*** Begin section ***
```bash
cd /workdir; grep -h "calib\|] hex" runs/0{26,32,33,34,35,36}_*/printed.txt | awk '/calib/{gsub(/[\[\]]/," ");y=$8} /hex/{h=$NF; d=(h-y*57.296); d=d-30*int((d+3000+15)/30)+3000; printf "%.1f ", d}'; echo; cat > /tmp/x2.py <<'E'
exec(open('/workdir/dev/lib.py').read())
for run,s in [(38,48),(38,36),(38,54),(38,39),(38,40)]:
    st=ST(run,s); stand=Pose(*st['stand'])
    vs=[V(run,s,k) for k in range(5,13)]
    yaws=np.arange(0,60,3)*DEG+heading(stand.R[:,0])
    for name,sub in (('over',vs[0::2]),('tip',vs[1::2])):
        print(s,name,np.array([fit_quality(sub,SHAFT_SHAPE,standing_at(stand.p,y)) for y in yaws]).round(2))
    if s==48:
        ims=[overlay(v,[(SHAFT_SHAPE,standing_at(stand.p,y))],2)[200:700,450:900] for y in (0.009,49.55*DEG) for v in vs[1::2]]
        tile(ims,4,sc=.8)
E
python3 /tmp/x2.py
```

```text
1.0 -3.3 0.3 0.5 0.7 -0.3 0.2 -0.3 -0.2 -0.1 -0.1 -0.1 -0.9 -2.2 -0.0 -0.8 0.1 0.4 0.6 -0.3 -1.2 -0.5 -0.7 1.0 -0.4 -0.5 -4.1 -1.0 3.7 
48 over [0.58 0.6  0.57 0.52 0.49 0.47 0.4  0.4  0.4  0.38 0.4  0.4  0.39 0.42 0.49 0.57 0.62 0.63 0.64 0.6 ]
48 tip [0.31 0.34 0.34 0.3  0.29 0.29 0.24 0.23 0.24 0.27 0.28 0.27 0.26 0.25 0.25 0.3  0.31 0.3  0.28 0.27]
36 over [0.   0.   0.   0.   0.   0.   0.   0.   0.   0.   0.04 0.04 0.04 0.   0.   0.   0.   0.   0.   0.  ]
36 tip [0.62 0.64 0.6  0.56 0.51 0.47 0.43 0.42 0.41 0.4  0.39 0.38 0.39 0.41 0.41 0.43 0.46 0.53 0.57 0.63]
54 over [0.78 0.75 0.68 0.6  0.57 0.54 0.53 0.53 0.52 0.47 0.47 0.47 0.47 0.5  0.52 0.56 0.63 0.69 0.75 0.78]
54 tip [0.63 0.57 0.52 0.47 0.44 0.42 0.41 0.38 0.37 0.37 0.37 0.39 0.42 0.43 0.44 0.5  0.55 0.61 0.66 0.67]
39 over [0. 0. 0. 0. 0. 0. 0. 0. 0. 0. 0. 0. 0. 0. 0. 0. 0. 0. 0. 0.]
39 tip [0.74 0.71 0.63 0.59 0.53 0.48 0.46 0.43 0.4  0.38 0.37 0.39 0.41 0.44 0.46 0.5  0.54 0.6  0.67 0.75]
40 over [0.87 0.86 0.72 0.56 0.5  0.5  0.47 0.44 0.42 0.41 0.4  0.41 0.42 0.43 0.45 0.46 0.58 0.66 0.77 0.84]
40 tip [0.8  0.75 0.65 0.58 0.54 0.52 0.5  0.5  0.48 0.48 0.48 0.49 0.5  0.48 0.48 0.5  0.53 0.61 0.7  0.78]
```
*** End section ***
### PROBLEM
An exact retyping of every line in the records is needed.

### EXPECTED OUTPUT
```bash
cd /workdir; grep -h "calib\|] hex" runs/0{26,32,33,34,35,36}_*/printed.txt | awk '/calib/{gsub(/[\[\]]/," ");y=$8} /hex/{h=$NF; d=(h-y*57.296); d=d-30*int((d+3000+15)/30)+3000; printf "%.1f ", d}'; echo; cat > /tmp/x2.py <<'E'
exec(open('/workdir/dev/lib.py').read())
for run,s in [(38,48),(38,36),(38,54),(38,39),(38,40)]:
    st=ST(run,s); stand=Pose(*st['stand'])
    vs=[V(run,s,k) for k in range(5,13)]
    yaws=np.arange(0,60,3)*DEG+heading(stand.R[:,0])
    for name,sub in (('over',vs[0::2]),('tip',vs[1::2])):
        print(s,name,np.array([fit_quality(sub,SHAFT_SHAPE,standing_at(stand.p,y)) for y in yaws]).round(2))
    if s==48:
        ims=[overlay(v,[(SHAFT_SHAPE,standing_at(stand.p,y))],2)[200:700,450:900] for y in (0.009,49.55*DEG) for v in vs[1::2]]
        tile(ims,4,sc=.8)
E
python3 /tmp/x2.py
```

```text
1.0 -3.3 0.3 0.5 0.7 -0.3 0.2 -0.3 -0.2 -0.1 -0.1 -0.1 -0.9 -2.2 -0.0 -0.8 0.1 0.4 0.6 -0.3 -1.2 -0.5 -0.7 1.0 -0.4 -0.5 -4.1 -1.0 3.7 
48 over [0.58 0.6  0.57 0.52 0.49 0.47 0.4  0.4  0.4  0.38 0.4  0.4  0.39 0.42 0.49 0.57 0.62 0.63 0.64 0.6 ]
48 tip [0.31 0.34 0.34 0.3  0.29 0.29 0.24 0.23 0.24 0.27 0.28 0.27 0.26 0.25 0.25 0.3  0.31 0.3  0.28 0.27]
36 over [0.   0.   0.   0.   0.   0.   0.   0.   0.   0.   0.04 0.04 0.04 0.   0.   0.   0.   0.   0.   0.  ]
36 tip [0.62 0.64 0.6  0.56 0.51 0.47 0.43 0.42 0.41 0.4  0.39 0.38 0.39 0.41 0.41 0.43 0.46 0.53 0.57 0.63]
54 over [0.78 0.75 0.68 0.6  0.57 0.54 0.53 0.53 0.52 0.47 0.47 0.47 0.47 0.5  0.52 0.56 0.63 0.69 0.75 0.78]
54 tip [0.63 0.57 0.52 0.47 0.44 0.42 0.41 0.38 0.37 0.37 0.37 0.39 0.42 0.43 0.44 0.5  0.55 0.61 0.66 0.67]
39 over [0. 0. 0. 0. 0. 0. 0. 0. 0. 0. 0. 0. 0. 0. 0. 0. 0. 0. 0. 0.]
39 tip [0.74 0.71 0.63 0.59 0.53 0.48 0.46 0.43 0.4  0.38 0.37 0.39 0.41 0.44 0.46 0.5  0.54 0.6  0.67 0.75]
40 over [0.87 0.86 0.72 0.56 0.5  0.5  0.47 0.44 0.42 0.41 0.4  0.41 0.42 0.43 0.45 0.46 0.58 0.66 0.77 0.84]
40 tip [0.8  0.75 0.65 0.58 0.54 0.52 0.5  0.5  0.48 0.48 0.48 0.49 0.5  0.48 0.48 0.5  0.53 0.61 0.7  0.78]
```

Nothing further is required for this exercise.